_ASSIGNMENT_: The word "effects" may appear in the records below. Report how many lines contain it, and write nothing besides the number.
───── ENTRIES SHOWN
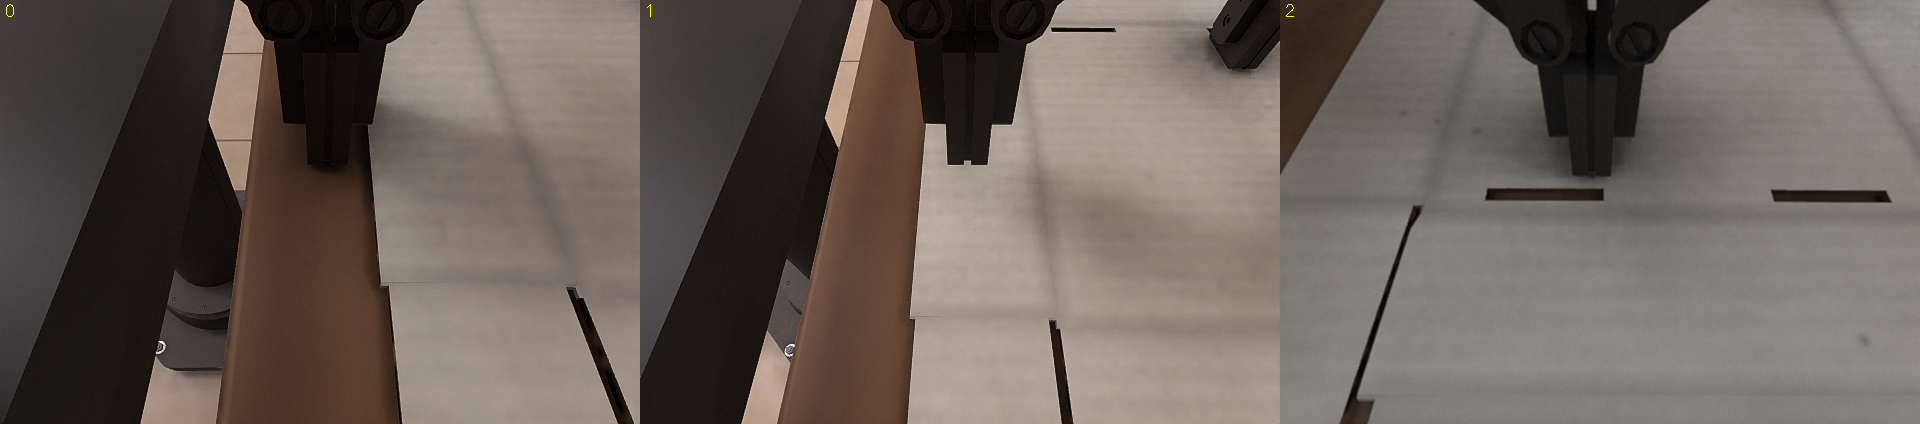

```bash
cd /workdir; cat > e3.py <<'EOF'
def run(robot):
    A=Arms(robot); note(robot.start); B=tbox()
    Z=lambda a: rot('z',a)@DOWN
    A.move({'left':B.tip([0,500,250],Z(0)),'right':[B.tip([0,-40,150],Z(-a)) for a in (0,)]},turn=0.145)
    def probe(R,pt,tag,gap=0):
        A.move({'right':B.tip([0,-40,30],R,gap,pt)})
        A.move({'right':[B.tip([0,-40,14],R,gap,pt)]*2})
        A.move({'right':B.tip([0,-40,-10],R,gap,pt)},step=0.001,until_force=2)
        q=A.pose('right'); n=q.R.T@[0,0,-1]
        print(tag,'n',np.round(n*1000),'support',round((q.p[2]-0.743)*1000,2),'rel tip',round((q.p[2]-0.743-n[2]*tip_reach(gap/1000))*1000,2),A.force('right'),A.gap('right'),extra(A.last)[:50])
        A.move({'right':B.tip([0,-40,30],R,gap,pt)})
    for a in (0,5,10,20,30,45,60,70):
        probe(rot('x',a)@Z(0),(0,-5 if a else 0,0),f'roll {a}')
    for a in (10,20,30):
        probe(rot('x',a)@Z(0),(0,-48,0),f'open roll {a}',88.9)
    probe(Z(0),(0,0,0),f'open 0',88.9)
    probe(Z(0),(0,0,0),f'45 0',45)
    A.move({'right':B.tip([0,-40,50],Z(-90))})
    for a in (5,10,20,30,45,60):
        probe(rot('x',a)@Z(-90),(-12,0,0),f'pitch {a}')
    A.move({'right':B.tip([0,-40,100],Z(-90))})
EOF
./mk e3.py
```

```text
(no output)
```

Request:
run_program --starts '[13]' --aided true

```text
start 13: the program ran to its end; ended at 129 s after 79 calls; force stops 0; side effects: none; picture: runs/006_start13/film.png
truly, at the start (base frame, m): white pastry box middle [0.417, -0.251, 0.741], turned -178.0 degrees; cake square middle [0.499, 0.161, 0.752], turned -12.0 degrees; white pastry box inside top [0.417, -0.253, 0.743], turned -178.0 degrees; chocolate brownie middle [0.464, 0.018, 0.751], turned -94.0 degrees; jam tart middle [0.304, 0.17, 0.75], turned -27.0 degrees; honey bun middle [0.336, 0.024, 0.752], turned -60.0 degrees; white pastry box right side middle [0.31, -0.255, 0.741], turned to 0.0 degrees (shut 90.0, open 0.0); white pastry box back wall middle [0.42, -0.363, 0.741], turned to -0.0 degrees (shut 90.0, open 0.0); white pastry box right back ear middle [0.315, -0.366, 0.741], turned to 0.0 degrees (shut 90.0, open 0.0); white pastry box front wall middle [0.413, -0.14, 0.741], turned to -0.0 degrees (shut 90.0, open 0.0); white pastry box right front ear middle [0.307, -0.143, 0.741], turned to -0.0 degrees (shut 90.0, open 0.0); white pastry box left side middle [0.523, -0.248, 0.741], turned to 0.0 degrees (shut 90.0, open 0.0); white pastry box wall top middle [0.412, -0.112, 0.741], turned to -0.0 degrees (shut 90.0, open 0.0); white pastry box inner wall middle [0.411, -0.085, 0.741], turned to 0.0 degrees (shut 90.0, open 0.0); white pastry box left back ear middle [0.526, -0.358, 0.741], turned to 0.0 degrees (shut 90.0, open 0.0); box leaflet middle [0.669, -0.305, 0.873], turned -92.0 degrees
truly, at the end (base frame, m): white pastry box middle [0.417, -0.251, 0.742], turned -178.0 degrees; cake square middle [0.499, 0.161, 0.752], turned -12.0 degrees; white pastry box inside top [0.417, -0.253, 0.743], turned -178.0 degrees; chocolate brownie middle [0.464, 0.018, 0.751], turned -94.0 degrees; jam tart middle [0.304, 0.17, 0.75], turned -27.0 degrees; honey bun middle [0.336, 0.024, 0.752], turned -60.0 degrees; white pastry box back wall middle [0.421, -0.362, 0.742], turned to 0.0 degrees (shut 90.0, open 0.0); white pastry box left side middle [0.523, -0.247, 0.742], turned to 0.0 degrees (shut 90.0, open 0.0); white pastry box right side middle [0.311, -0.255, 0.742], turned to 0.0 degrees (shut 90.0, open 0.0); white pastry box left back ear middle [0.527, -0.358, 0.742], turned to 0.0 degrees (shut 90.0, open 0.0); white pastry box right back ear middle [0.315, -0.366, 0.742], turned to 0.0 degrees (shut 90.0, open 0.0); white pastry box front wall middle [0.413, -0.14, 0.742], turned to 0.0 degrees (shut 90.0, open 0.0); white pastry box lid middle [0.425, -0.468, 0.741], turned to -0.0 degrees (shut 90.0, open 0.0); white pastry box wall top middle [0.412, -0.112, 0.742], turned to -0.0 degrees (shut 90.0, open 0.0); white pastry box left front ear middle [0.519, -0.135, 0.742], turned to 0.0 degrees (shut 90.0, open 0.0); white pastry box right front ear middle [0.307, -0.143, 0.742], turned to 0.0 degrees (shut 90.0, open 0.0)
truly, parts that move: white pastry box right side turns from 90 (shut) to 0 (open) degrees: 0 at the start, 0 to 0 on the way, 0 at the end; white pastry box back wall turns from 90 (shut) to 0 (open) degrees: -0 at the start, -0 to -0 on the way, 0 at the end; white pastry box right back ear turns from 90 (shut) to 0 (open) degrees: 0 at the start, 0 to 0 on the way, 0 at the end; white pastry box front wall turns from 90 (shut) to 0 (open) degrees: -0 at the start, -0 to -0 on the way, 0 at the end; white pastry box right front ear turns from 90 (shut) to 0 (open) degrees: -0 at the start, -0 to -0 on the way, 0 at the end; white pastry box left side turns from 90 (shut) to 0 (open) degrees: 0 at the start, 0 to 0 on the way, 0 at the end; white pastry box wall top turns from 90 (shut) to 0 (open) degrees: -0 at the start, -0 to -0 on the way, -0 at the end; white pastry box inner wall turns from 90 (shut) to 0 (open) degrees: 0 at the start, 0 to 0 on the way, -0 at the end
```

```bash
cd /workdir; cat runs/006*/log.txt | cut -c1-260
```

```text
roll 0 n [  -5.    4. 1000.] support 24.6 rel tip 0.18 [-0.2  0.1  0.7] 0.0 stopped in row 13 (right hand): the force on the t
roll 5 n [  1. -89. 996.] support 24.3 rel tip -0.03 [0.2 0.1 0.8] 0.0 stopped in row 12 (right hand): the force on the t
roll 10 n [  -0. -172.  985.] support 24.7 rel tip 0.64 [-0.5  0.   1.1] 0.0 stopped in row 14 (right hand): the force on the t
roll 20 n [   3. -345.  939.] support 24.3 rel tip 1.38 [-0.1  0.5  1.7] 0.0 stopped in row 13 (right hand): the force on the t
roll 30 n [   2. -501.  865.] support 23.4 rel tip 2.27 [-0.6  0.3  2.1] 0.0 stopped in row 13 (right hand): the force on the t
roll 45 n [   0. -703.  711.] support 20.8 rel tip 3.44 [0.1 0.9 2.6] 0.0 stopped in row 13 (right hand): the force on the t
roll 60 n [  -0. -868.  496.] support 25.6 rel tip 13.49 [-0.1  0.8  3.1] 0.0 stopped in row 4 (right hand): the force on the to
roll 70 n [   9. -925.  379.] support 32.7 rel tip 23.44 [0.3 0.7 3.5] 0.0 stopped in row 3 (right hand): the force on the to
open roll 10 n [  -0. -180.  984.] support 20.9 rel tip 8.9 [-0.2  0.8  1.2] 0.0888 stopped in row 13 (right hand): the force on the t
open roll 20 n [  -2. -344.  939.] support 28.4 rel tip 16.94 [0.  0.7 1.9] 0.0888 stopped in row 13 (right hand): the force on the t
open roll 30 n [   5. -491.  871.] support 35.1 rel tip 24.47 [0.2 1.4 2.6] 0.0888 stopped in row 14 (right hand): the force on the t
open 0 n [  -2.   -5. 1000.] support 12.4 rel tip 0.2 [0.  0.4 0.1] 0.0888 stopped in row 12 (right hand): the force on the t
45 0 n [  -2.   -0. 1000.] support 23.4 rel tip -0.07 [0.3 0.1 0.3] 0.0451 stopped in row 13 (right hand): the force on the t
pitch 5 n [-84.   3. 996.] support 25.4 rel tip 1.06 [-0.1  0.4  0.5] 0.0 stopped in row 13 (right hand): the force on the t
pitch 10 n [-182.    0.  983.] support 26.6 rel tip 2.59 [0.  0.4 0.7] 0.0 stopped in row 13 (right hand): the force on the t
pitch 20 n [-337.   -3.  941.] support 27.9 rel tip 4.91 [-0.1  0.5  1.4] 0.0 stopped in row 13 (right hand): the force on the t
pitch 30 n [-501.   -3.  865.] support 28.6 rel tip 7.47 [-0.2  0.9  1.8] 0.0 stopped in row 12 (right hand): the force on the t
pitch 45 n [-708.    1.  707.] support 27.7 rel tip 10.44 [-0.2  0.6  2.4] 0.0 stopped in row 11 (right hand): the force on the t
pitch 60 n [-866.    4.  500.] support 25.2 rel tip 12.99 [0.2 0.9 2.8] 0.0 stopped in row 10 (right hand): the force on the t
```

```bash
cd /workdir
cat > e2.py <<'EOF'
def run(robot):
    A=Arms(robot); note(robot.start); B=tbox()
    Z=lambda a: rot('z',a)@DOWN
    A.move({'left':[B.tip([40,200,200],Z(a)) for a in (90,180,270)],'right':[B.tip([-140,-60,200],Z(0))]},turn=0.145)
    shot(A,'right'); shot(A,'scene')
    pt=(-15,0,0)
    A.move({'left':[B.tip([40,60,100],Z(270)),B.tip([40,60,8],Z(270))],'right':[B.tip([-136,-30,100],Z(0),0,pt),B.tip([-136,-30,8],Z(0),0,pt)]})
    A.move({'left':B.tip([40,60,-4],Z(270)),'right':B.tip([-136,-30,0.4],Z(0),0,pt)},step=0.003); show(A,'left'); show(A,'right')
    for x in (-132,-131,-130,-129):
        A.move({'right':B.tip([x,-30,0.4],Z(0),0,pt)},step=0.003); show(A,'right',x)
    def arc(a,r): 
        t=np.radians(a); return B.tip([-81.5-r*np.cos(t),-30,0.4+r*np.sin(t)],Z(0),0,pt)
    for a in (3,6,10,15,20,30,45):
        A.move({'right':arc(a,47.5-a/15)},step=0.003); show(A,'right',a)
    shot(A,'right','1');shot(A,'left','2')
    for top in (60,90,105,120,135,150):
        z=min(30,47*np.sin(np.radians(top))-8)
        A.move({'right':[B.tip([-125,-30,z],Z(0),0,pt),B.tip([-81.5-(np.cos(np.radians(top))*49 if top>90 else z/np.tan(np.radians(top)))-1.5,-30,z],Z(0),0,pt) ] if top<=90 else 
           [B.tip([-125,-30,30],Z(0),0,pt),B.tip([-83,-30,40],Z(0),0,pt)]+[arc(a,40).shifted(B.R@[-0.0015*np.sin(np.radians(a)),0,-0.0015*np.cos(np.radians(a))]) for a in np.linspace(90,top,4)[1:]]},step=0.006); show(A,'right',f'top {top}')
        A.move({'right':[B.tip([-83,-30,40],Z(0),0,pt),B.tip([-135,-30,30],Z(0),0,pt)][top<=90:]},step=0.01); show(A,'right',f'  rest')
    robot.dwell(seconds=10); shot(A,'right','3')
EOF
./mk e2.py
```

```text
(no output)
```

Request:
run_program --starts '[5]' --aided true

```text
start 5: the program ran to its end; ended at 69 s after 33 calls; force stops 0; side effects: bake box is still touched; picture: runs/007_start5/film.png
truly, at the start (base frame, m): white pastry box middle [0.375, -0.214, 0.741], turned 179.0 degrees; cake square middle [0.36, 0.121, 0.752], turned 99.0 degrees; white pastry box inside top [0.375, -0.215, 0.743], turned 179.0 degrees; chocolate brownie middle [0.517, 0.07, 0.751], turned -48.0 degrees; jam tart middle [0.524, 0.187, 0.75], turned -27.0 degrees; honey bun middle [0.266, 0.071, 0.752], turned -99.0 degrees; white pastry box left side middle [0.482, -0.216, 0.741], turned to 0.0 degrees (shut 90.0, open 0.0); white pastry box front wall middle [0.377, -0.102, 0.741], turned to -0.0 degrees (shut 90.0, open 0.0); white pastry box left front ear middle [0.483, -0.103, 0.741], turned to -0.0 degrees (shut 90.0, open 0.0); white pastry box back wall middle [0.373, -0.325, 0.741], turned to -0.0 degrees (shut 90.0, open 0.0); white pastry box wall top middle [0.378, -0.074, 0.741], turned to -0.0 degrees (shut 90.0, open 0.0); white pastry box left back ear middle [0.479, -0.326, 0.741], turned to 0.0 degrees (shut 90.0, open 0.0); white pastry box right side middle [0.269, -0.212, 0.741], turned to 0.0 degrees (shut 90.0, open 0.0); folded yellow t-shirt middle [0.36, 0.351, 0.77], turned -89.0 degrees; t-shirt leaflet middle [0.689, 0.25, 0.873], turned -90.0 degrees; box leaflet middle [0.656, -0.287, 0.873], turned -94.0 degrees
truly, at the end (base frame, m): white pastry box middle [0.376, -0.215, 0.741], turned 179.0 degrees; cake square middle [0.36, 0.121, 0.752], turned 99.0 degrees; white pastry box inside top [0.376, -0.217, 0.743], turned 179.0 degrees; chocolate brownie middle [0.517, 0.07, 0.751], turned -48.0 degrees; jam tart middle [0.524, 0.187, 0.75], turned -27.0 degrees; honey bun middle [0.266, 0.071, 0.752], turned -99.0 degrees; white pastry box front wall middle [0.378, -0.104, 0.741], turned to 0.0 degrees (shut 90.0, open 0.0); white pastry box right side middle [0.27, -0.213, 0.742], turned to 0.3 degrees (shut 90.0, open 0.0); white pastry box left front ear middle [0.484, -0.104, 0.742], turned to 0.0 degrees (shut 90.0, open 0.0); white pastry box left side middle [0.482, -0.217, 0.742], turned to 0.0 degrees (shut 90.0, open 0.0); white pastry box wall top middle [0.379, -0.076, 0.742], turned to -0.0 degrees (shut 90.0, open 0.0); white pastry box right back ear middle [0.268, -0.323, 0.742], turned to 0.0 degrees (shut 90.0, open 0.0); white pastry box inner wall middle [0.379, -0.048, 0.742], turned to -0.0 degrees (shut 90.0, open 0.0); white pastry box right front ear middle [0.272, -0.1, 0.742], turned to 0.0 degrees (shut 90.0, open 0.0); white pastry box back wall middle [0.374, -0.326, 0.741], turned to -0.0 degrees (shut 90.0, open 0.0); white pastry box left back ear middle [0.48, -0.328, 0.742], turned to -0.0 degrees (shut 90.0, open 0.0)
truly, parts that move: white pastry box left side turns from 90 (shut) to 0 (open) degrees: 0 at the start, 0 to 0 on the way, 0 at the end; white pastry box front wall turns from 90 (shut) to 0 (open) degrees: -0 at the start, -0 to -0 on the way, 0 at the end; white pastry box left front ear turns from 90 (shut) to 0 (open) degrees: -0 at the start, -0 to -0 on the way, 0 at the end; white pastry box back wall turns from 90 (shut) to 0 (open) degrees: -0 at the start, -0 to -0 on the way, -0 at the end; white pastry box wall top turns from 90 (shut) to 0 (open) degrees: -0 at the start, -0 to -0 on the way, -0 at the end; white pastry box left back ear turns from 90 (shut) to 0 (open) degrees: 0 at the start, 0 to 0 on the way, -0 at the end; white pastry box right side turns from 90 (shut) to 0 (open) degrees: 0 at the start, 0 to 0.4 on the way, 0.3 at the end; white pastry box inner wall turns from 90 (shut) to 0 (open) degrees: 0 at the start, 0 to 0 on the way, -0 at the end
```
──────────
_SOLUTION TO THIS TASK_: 2